Today President Trump once again called the Iran nuclear deal one of the worst deals he's ever seen, yet he met a deadline that's part of the deal to renew sanction waivers on Iran's oil and banking sectors. As NPR's Michele Kelemen reports, Trump paired the move with new sanctions.

MICHELE KELEMEN, BYLINE: One critic of the Iran deal describes it as a waive-and-slap strategy. That is, the Trump administration is continuing to waive the sanctions it has to under the Iran nuclear deal but slapping on new ones, like several today targeting the Iranian Revolutionary Guard Corps. Mark Dubowitz of the Foundation for Defense of Democracies likes the approach.

MARK DUBOWITZ: I think everybody agrees whether you support the deal or not that the Revolutionary Guards are the most dangerous actor both inside Iran with respect to internal repression and outside Iran.

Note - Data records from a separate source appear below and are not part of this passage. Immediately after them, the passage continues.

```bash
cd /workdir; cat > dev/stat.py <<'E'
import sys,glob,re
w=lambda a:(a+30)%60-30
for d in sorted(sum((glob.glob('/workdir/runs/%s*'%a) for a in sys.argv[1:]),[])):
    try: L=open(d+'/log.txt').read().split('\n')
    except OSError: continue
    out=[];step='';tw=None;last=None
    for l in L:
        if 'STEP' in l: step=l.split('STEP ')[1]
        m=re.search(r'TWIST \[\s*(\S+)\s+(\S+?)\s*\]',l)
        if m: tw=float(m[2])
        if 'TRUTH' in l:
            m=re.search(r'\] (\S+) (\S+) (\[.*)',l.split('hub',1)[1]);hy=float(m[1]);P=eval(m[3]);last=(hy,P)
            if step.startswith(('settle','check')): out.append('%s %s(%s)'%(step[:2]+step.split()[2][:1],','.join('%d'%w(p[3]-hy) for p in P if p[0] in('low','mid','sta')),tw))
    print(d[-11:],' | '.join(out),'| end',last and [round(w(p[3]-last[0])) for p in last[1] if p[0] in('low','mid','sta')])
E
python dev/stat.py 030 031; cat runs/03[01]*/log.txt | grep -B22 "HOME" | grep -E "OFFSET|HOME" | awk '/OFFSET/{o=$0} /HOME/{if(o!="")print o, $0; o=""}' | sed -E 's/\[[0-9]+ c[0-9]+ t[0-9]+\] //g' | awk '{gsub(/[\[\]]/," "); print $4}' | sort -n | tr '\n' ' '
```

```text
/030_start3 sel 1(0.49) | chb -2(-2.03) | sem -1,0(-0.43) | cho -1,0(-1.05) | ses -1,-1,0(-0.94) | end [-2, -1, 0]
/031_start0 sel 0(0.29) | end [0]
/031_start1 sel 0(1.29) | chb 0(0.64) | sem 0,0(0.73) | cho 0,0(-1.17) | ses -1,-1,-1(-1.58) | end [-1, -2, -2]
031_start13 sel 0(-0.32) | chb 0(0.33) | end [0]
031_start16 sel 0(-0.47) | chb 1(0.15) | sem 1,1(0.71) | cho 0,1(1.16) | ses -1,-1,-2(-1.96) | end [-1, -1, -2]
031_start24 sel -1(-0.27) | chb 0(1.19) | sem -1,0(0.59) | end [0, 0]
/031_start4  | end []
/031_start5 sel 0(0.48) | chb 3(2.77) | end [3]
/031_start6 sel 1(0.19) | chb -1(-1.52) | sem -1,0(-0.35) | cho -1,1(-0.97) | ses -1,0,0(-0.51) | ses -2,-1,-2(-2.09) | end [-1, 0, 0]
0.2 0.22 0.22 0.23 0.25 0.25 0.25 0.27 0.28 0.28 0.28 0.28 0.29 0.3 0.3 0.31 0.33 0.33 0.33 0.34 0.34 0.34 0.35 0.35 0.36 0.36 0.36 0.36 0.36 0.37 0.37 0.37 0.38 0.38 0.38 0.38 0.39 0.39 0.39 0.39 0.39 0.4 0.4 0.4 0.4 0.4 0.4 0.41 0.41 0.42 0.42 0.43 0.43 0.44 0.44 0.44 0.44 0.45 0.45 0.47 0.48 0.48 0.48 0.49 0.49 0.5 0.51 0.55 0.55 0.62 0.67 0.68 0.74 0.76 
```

KELEMEN: But Dubowitz expects the Trump administration will go further and look for ways to, in his words, fix the nuclear deal. Secretary of State Rex Tillerson says U.S. policy is under review.


REX TILLERSON: President Trump has made it clear to those of us who are helping him develop this policy that we must take into account the totality of Iranian threats, not just Iran's nuclear capabilities. That is one piece.

KELEMEN: He points out that the preface of the nuclear deal says it would contribute to regional and international peace.


TILLERSON: In our view, Iran is clearly in default of these expectations.

KELEMEN: But international inspectors say Iran has been abiding by the deal which required Iran to make deep cutbacks in its nuclear program. It may be hard for the Trump administration to get others on board to renegotiate the parts the U.S. doesn't like. In London today, British Foreign Secretary Boris Johnson told Tillerson he wants to make this deal work.


BORIS JOHNSON: We in the U.K. want to keep that alive. And that's certainly a point that we've been making to Rex and others in the U.S.

KELEMEN: He says Iranians should behave better but also need to see some economic benefits of keeping up their end of the bargain. Michele Kelemen, NPR News, the State Department. Transcript provided by NPR, Copyright NPR.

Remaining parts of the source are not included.